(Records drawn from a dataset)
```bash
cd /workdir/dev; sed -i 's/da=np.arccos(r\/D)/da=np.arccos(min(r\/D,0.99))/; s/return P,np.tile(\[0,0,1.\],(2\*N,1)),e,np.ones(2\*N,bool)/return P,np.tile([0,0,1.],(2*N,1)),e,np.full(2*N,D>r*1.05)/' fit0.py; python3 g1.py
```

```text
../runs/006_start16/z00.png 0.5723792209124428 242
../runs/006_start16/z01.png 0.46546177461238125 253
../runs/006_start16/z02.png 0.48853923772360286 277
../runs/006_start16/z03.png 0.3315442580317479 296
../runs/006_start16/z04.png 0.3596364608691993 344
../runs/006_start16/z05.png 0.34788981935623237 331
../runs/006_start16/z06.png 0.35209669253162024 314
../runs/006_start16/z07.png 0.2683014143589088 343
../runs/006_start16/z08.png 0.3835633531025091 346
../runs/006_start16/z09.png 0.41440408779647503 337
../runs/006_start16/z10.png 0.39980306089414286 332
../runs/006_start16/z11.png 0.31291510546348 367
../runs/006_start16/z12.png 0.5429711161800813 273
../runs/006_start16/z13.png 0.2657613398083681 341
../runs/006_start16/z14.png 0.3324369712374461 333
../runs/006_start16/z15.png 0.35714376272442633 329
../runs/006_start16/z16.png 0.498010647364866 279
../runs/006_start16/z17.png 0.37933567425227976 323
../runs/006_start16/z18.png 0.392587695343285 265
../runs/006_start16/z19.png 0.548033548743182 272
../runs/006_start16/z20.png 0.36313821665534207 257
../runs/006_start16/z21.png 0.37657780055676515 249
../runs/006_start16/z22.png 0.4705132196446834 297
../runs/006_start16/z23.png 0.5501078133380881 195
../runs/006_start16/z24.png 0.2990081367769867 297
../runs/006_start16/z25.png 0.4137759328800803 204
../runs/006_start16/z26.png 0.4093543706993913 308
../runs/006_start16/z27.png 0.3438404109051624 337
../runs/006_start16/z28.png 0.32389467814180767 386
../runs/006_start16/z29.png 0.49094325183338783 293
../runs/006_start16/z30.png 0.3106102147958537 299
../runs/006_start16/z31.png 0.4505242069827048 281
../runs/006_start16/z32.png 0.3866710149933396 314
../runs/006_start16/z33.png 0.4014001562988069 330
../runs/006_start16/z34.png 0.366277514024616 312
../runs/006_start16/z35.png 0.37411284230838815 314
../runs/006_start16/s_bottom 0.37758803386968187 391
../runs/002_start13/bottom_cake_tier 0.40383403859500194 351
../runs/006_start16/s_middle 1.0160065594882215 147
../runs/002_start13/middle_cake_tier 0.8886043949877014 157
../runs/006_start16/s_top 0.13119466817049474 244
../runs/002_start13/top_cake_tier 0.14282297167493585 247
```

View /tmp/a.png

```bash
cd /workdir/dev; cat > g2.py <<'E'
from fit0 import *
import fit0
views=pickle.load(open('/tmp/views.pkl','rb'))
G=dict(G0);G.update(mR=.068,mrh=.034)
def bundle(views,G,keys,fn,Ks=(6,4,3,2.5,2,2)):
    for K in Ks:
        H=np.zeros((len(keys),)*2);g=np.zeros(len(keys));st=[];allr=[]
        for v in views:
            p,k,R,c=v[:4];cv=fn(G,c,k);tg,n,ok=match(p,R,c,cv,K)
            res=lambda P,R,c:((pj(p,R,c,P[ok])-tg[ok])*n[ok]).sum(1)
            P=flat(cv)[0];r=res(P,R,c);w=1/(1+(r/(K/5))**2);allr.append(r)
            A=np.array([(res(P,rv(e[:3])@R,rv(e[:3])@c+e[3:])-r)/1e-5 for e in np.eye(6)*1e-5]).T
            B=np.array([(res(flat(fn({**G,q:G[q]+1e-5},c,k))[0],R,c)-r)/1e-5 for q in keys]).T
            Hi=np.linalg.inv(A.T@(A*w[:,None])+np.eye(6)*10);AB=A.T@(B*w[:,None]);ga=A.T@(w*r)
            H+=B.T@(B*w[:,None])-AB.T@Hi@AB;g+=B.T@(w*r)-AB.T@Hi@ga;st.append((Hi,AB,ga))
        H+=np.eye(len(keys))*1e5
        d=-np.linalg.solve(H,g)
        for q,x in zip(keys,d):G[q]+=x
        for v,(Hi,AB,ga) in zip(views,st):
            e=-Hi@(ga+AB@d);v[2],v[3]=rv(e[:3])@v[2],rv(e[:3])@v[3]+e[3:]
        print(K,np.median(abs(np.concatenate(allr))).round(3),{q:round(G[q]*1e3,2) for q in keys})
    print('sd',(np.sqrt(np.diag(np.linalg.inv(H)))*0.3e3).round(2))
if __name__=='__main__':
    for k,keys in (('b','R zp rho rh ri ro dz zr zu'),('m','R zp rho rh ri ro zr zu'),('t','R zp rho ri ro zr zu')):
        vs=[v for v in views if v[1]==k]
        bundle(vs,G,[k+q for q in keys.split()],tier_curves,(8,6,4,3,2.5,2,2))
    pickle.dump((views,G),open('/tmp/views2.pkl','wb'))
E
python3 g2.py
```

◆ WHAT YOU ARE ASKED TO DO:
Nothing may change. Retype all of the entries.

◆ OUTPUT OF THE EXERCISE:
```bash
cd /workdir/dev; sed -i 's/da=np.arccos(r\/D)/da=np.arccos(min(r\/D,0.99))/; s/return P,np.tile(\[0,0,1.\],(2\*N,1)),e,np.ones(2\*N,bool)/return P,np.tile([0,0,1.],(2*N,1)),e,np.full(2*N,D>r*1.05)/' fit0.py; python3 g1.py
```

```text
../runs/006_start16/z00.png 0.5723792209124428 242
../runs/006_start16/z01.png 0.46546177461238125 253
../runs/006_start16/z02.png 0.48853923772360286 277
../runs/006_start16/z03.png 0.3315442580317479 296
../runs/006_start16/z04.png 0.3596364608691993 344
../runs/006_start16/z05.png 0.34788981935623237 331
../runs/006_start16/z06.png 0.35209669253162024 314
../runs/006_start16/z07.png 0.2683014143589088 343
../runs/006_start16/z08.png 0.3835633531025091 346
../runs/006_start16/z09.png 0.41440408779647503 337
../runs/006_start16/z10.png 0.39980306089414286 332
../runs/006_start16/z11.png 0.31291510546348 367
../runs/006_start16/z12.png 0.5429711161800813 273
../runs/006_start16/z13.png 0.2657613398083681 341
../runs/006_start16/z14.png 0.3324369712374461 333
../runs/006_start16/z15.png 0.35714376272442633 329
../runs/006_start16/z16.png 0.498010647364866 279
../runs/006_start16/z17.png 0.37933567425227976 323
../runs/006_start16/z18.png 0.392587695343285 265
../runs/006_start16/z19.png 0.548033548743182 272
../runs/006_start16/z20.png 0.36313821665534207 257
../runs/006_start16/z21.png 0.37657780055676515 249
../runs/006_start16/z22.png 0.4705132196446834 297
../runs/006_start16/z23.png 0.5501078133380881 195
../runs/006_start16/z24.png 0.2990081367769867 297
../runs/006_start16/z25.png 0.4137759328800803 204
../runs/006_start16/z26.png 0.4093543706993913 308
../runs/006_start16/z27.png 0.3438404109051624 337
../runs/006_start16/z28.png 0.32389467814180767 386
../runs/006_start16/z29.png 0.49094325183338783 293
../runs/006_start16/z30.png 0.3106102147958537 299
../runs/006_start16/z31.png 0.4505242069827048 281
../runs/006_start16/z32.png 0.3866710149933396 314
../runs/006_start16/z33.png 0.4014001562988069 330
../runs/006_start16/z34.png 0.366277514024616 312
../runs/006_start16/z35.png 0.37411284230838815 314
../runs/006_start16/s_bottom 0.37758803386968187 391
../runs/002_start13/bottom_cake_tier 0.40383403859500194 351
../runs/006_start16/s_middle 1.0160065594882215 147
../runs/002_start13/middle_cake_tier 0.8886043949877014 157
../runs/006_start16/s_top 0.13119466817049474 244
../runs/002_start13/top_cake_tier 0.14282297167493585 247
```

View /tmp/a.png

```bash
cd /workdir/dev; cat > g2.py <<'E'
from fit0 import *
import fit0
views=pickle.load(open('/tmp/views.pkl','rb'))
G=dict(G0);G.update(mR=.068,mrh=.034)
def bundle(views,G,keys,fn,Ks=(6,4,3,2.5,2,2)):
    for K in Ks:
        H=np.zeros((len(keys),)*2);g=np.zeros(len(keys));st=[];allr=[]
        for v in views:
            p,k,R,c=v[:4];cv=fn(G,c,k);tg,n,ok=match(p,R,c,cv,K)
            res=lambda P,R,c:((pj(p,R,c,P[ok])-tg[ok])*n[ok]).sum(1)
            P=flat(cv)[0];r=res(P,R,c);w=1/(1+(r/(K/5))**2);allr.append(r)
            A=np.array([(res(P,rv(e[:3])@R,rv(e[:3])@c+e[3:])-r)/1e-5 for e in np.eye(6)*1e-5]).T
            B=np.array([(res(flat(fn({**G,q:G[q]+1e-5},c,k))[0],R,c)-r)/1e-5 for q in keys]).T
            Hi=np.linalg.inv(A.T@(A*w[:,None])+np.eye(6)*10);AB=A.T@(B*w[:,None]);ga=A.T@(w*r)
            H+=B.T@(B*w[:,None])-AB.T@Hi@AB;g+=B.T@(w*r)-AB.T@Hi@ga;st.append((Hi,AB,ga))
        H+=np.eye(len(keys))*1e5
        d=-np.linalg.solve(H,g)
        for q,x in zip(keys,d):G[q]+=x
        for v,(Hi,AB,ga) in zip(views,st):
            e=-Hi@(ga+AB@d);v[2],v[3]=rv(e[:3])@v[2],rv(e[:3])@v[3]+e[3:]
        print(K,np.median(abs(np.concatenate(allr))).round(3),{q:round(G[q]*1e3,2) for q in keys})
    print('sd',(np.sqrt(np.diag(np.linalg.inv(H)))*0.3e3).round(2))
if __name__=='__main__':
    for k,keys in (('b','R zp rho rh ri ro dz zr zu'),('m','R zp rho rh ri ro zr zu'),('t','R zp rho ri ro zr zu')):
        vs=[v for v in views if v[1]==k]
        bundle(vs,G,[k+q for q in keys.split()],tier_curves,(8,6,4,3,2.5,2,2))
    pickle.dump((views,G),open('/tmp/views2.pkl','wb'))
E
python3 g2.py
```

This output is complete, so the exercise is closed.